Preparation and properties of human chorionic gonadotropin antagonist for biological studies: antifertility effects in the female rat

Abstract

We compared the effects of treatment of clinical grade hCG powders with anhydrous HF (hydrogen fluoride) or TFMS (trifluoromethane sulfonic acid). HF treatment yielded stable product (DG-hCG), which had desirable antagonistic activity in mouse Leydig cells. Binding of HF-hCG to ovarian granulosa cell FSH receptors was < 5% as compared to purified ovine FSH. As LH/hCG receptor specificity was not significantly compromised crude hCG could be directly used in obtaining large amounts of the antagonist.

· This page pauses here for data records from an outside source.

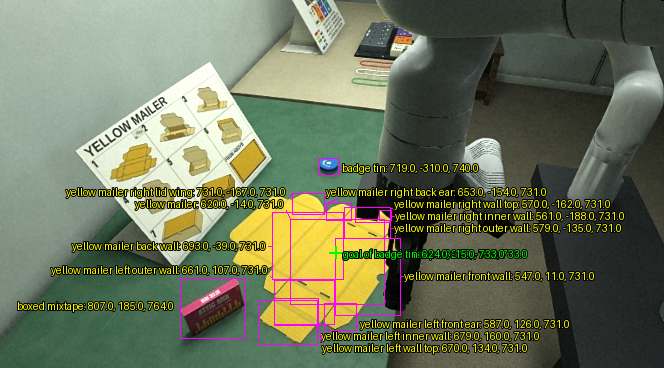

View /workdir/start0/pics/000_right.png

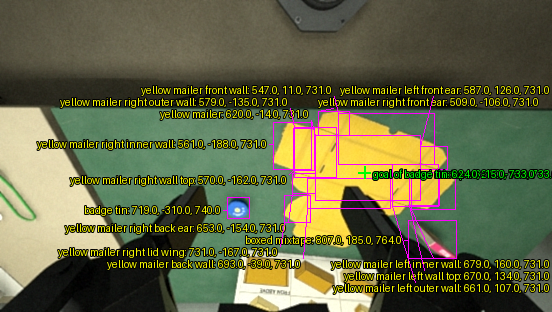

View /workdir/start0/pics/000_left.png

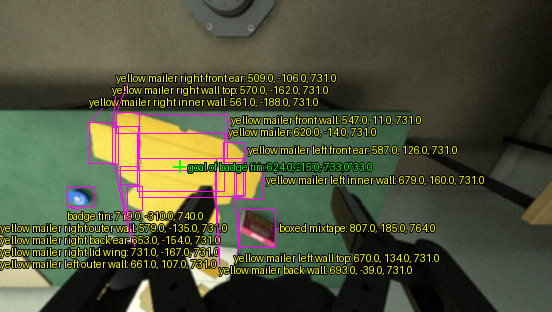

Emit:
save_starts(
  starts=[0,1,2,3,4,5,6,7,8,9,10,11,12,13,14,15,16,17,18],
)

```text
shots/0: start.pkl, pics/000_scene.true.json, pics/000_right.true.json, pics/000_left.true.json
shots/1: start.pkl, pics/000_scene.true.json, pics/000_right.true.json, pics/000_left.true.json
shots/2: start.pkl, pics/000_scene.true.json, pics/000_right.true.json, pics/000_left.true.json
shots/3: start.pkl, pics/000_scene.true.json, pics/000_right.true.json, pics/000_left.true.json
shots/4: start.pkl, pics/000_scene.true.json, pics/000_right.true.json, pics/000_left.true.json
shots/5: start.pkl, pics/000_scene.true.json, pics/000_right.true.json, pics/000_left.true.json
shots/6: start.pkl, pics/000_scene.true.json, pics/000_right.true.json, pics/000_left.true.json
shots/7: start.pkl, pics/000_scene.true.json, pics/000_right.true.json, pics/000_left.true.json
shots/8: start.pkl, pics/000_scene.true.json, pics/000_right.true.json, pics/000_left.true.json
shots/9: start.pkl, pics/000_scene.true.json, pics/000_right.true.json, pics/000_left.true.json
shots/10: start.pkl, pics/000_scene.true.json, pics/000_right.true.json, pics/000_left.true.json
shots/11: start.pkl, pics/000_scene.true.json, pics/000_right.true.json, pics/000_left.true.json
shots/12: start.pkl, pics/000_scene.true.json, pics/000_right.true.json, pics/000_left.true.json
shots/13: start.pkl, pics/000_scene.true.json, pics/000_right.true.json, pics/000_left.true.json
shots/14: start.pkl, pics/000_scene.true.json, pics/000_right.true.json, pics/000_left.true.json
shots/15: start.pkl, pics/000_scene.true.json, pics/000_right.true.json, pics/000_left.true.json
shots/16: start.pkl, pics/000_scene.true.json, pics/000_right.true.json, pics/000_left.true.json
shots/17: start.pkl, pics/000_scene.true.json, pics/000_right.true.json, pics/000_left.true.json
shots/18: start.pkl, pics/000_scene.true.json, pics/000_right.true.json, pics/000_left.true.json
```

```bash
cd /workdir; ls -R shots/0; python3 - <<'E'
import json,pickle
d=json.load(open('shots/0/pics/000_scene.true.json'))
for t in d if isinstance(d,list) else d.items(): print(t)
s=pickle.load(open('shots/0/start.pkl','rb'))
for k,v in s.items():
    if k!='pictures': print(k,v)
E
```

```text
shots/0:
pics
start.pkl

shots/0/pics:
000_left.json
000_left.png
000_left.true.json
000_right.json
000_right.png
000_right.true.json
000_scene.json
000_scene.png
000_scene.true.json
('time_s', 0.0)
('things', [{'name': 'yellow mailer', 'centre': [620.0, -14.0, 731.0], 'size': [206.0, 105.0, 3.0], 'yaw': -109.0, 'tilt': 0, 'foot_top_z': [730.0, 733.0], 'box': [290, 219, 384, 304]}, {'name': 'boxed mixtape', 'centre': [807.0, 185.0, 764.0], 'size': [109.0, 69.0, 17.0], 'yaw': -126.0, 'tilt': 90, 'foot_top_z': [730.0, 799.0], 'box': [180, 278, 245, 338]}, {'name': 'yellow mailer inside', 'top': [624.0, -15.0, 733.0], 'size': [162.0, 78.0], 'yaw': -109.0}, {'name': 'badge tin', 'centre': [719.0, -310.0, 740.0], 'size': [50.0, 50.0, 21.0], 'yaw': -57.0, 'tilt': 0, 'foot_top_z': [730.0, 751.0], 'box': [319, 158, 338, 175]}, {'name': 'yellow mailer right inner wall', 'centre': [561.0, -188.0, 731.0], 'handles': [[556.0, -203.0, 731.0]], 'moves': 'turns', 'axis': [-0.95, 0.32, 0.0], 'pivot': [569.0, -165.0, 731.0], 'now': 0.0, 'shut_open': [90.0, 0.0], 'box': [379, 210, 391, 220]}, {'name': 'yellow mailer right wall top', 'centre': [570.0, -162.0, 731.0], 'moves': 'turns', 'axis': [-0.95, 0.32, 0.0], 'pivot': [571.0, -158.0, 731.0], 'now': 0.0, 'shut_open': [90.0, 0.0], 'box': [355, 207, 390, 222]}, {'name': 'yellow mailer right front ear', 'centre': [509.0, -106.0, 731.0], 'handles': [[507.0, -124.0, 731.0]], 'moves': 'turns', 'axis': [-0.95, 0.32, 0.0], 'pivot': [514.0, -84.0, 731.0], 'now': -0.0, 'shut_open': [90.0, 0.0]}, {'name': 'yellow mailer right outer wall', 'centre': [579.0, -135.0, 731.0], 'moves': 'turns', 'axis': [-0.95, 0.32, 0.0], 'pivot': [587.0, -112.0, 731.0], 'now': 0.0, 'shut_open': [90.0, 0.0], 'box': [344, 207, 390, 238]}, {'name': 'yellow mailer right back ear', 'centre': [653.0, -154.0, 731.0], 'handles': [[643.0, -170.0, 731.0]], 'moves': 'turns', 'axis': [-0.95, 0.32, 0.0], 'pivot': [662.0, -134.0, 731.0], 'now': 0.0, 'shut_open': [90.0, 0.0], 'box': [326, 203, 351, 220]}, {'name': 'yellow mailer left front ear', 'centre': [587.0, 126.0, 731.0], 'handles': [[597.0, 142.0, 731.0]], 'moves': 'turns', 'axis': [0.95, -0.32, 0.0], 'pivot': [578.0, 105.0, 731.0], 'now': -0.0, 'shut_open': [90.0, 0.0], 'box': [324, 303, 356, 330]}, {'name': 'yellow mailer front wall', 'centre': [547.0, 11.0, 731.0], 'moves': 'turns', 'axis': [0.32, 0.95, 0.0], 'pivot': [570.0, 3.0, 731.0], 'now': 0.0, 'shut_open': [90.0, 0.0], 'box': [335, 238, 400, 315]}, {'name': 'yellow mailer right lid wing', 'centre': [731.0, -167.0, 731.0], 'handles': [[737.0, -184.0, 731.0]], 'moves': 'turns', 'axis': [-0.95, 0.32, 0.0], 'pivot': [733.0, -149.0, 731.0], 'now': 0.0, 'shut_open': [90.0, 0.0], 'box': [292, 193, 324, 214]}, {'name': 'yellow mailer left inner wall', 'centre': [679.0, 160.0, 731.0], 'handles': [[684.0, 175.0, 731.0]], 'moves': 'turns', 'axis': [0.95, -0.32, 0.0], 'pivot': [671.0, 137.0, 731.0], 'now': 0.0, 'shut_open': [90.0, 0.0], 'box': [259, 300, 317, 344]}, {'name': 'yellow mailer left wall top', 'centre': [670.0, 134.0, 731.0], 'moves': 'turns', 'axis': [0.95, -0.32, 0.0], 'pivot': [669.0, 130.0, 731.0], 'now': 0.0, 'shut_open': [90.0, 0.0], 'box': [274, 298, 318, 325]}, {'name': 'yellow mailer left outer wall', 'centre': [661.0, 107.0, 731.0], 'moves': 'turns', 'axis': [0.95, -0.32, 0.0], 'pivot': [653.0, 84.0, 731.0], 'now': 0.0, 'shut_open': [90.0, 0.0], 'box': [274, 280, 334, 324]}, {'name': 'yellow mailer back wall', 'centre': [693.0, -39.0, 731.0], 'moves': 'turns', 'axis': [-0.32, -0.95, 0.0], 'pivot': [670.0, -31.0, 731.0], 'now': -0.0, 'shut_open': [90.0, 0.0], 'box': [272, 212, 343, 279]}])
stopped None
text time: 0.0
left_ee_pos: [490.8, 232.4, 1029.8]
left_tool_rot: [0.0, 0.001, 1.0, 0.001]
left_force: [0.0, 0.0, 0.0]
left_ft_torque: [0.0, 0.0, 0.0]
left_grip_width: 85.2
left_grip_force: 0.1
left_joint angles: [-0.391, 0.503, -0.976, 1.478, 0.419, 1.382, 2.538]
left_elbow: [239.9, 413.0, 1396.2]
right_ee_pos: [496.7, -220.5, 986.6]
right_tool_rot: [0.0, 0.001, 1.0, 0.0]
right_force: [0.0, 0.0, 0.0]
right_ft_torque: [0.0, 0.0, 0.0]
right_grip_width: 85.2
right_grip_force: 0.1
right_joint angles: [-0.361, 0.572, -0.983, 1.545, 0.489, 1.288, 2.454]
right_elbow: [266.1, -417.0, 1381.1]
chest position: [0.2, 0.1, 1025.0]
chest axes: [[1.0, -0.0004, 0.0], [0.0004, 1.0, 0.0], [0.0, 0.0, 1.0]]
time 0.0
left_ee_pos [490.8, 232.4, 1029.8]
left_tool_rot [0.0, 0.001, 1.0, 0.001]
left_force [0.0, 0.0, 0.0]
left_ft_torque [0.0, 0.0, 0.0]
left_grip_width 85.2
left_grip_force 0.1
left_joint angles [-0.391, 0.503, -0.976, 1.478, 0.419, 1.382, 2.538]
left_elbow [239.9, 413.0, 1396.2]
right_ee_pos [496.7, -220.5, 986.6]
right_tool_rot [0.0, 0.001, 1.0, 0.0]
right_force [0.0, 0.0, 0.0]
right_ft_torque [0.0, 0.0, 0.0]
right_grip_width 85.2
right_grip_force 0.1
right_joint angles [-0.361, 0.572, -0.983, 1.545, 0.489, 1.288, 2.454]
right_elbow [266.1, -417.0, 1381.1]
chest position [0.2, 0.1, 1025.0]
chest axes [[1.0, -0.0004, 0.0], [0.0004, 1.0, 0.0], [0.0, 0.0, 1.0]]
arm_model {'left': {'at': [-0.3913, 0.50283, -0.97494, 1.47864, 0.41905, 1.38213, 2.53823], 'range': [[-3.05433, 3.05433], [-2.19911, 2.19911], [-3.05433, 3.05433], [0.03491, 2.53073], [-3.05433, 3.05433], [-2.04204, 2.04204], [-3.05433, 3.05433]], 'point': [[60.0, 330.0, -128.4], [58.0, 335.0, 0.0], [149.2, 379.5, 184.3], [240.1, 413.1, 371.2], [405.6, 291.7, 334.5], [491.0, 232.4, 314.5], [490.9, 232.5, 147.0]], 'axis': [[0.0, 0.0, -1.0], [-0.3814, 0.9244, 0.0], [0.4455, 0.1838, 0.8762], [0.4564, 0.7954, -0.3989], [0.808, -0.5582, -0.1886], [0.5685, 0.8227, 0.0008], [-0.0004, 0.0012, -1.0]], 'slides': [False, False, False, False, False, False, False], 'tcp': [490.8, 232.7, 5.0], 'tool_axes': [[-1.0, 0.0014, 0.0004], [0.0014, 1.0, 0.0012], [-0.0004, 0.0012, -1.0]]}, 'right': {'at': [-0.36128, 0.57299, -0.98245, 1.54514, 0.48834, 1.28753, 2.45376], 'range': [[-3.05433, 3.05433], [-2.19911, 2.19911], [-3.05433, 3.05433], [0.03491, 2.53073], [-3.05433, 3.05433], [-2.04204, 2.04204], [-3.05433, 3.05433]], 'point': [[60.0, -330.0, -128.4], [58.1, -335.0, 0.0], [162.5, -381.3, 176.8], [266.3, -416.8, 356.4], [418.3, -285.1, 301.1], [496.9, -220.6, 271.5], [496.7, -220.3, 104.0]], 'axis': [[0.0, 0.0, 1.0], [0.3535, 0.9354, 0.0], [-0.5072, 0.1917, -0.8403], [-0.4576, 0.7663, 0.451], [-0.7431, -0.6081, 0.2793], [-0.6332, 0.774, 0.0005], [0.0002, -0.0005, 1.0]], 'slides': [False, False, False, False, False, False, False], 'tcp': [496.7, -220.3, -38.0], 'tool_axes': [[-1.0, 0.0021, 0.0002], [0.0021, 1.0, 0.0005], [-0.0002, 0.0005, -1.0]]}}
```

The effects of antagonist (DG-hCG) and agonists crude hCG and purified hCG were evaluated in pregnant rats. When administered between days 1 to 5 of pregnancy, crude DG-hCG inhibited serum progesterone and oestradiol levels and implantation. The effect was dose-dependent. However, both crude hCG and purified hCG elevated progesterone level and partially inhibited implantation (up to about 40%). In the post-implantation period (days 8-11) crude DG-hCG treatment induced abortion due to a decrease in circulating progesterone and oestradiol levels. The agonists, crude hCG and purified hCG, on the other hand, elevated both steroid levels in serum and induced partial termination of pregnancy (up to 50%). During the second half of pregnancy, when luteotropic support of LH becomes unnecessary in the rat, crude DG-hCG (antagonist) had no effect on parturition. However, crude or purified hCG caused delay in parturition by sustaining high level of progesterone in circulation. Our data demonstrate that the antifertility effects of crude DG-hCG are more potent and consistent than the administration of either crude or purified hCG in the pregnant rat.